We have been talking about the necessity of having a gun in each one of the social demonstrations. Now I don't know what a gun is except that he knows what it means to move it, move it, move it. There are several places where we need a gun. In one situation there is a colleague who must be the first among­equals, but he is not a gun yet. And there is also an old, old hand there who is also not a gun in that situation. I always have to qualify "gun" because I have been astounded again and again how a person can be a "gun" in one situation and not in another. So the man we send there would have to be a gun from the back of the room or from the side of the table. If you are a gun, you don't have to be sitting up front. If you have to be sitting up front, then you are not what I mean by a gun. Actually, you don't t have to be somebody with brass on you. A general is a general; the title does not make him one.

For the next couple of years we have to take care of ourselves. Nobody can take care of us because in the Order itself we have to focus on the arena of permeating society as revolutionaries. I do not think one can ever move his whole line or even his post at once. Many of your lines must be held back while shoving another segment forward. This is not a simple thing to do, for you are after an unbelievable breakthrough that can bring all the forces to victory. We are going to have to focus one more year, maybe two, (and I know for certain segments it is killing to mark time) on the Town Meeting and Social Demonstration in order to break them loose.

I have never known how to be a gun myself though that has been my role from time to time. I have a always felt extremely awkward playing that role. Some people have far more finesse in being a gun than others. I ask myself, "What is it that makes a gun?" or "What is it that unmakes a gun?" Maybe I really ought to watch more western movies! Actually we shouldn't use these figures of speech because they have to do with violence which we are trying to rule out. I must say, though, that the last chapter of Ephesians about the breastplate appeals to me. I also like "Onward Christian Soldiers" these days. I like the way women are guns, if they are women and not trying to be a male gunslinger. It is amazing what a woman gun can do. Anyway, these days one person has to be a general. I would even recommend that you pull out your Mother's button box and begin to line buttons up on the floor if that would help you get your mind around being generals.
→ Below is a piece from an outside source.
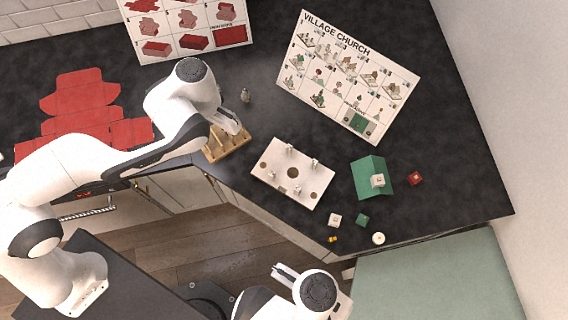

The Xavier principle not only applies to geography but to all kinds of arenas. It is a crucial part of generalship. I find that I am not a good general unless I can limit my areas. I may be losing my ability but by the time the fortieth person comes into my cubbyhole and introduces a new battlefield, my generalship begins to wane. One of the crucial aspects of generalship is transrationality. This is never instinct. I can gun a situation well if I have had a night to sleep over it. Don't you wish that every time a new issue came up, you would have an extra night of sleep to work it through to the transrational? It is crucial that the hunk of geography you are in charge of, is the whole globe. That is the key. Or to put the same thing another way, whatever situation you find yourself in, is all of time.

If you don't understand that, you are not going to be a general. You pray about what the general on your left does, but you "do" your situation. Now within your situation, you have your own troops and you have to be sure that you are taking care of your own "left-hand" areas. When one of the foot regiments is tied down, you get your cavalry there in one big hurry, unless the overall battleplan requires that regiment to mark time. Your turf has to be the whole world and your situation has to be the whole of history or you cannot operate as a general.

Tomorrow, you will not be wearing the general's uniform, but the garb of the abbot. Did you read the religion section of Time magazine last week? The Pope appointed an abbot as the new Archbishop of the United Kingdom. The last time we visited the Bishop who rules over the Isle of Dogs, we had a long talk about this appointment. He mentioned this one and that one but Pope Paul went around the whole hierarchy of bishops and picked out a spiritual contemplative who was in charge of the ecumenical work of his order and appointed him the Archbishop. Isn't that something! His name is Hume and he is an eminent teacher and intimate friend of the first­among­equals in Rome. He took me to meet the Abbot one day; he is a very spiritual man.

I find the categories of generalship to be threefold. They are my sanity and tell me how to win my Armageddon or the whole war from my position. My major categories are THE WORLD MISSION, THE SPIRIT MOVEMENT, and THE RELIGIOUS ORDER. Under each of these I have two categories put in the form of the Tactics Chart.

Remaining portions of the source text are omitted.